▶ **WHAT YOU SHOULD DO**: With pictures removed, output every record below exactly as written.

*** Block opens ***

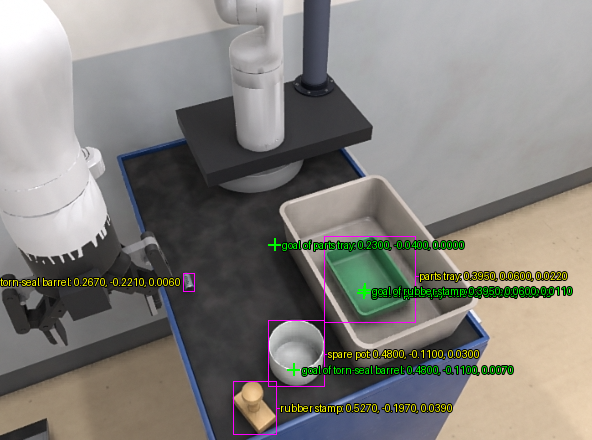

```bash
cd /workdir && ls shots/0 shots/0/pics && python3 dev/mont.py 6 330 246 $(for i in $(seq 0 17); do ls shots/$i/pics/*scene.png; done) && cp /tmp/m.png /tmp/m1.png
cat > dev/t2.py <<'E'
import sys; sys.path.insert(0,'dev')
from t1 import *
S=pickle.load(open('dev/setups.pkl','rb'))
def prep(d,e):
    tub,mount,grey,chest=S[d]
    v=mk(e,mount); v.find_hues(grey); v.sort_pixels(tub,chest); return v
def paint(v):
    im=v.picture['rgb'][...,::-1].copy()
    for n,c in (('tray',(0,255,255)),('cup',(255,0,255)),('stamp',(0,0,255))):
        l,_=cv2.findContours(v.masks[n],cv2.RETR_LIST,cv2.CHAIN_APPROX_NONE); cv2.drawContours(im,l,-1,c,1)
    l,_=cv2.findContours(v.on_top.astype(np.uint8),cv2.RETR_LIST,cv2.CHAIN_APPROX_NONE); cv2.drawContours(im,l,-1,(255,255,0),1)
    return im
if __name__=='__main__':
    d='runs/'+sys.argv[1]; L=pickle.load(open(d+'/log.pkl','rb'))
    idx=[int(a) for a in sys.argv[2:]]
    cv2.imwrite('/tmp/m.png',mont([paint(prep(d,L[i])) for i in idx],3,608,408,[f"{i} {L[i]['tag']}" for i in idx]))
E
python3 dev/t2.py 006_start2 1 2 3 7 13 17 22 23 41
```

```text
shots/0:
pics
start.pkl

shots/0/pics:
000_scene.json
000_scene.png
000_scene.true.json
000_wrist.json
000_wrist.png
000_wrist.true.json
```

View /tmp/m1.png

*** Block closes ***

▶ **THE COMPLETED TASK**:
```bash
cd /workdir && ls shots/0 shots/0/pics && python3 dev/mont.py 6 330 246 $(for i in $(seq 0 17); do ls shots/$i/pics/*scene.png; done) && cp /tmp/m.png /tmp/m1.png
cat > dev/t2.py <<'E'
import sys; sys.path.insert(0,'dev')
from t1 import *
S=pickle.load(open('dev/setups.pkl','rb'))
def prep(d,e):
    tub,mount,grey,chest=S[d]
    v=mk(e,mount); v.find_hues(grey); v.sort_pixels(tub,chest); return v
def paint(v):
    im=v.picture['rgb'][...,::-1].copy()
    for n,c in (('tray',(0,255,255)),('cup',(255,0,255)),('stamp',(0,0,255))):
        l,_=cv2.findContours(v.masks[n],cv2.RETR_LIST,cv2.CHAIN_APPROX_NONE); cv2.drawContours(im,l,-1,c,1)
    l,_=cv2.findContours(v.on_top.astype(np.uint8),cv2.RETR_LIST,cv2.CHAIN_APPROX_NONE); cv2.drawContours(im,l,-1,(255,255,0),1)
    return im
if __name__=='__main__':
    d='runs/'+sys.argv[1]; L=pickle.load(open(d+'/log.pkl','rb'))
    idx=[int(a) for a in sys.argv[2:]]
    cv2.imwrite('/tmp/m.png',mont([paint(prep(d,L[i])) for i in idx],3,608,408,[f"{i} {L[i]['tag']}" for i in idx]))
E
python3 dev/t2.py 006_start2 1 2 3 7 13 17 22 23 41
```

```text
shots/0:
pics
start.pkl

shots/0/pics:
000_scene.json
000_scene.png
000_scene.true.json
000_wrist.json
000_wrist.png
000_wrist.true.json
```

View /tmp/m1.png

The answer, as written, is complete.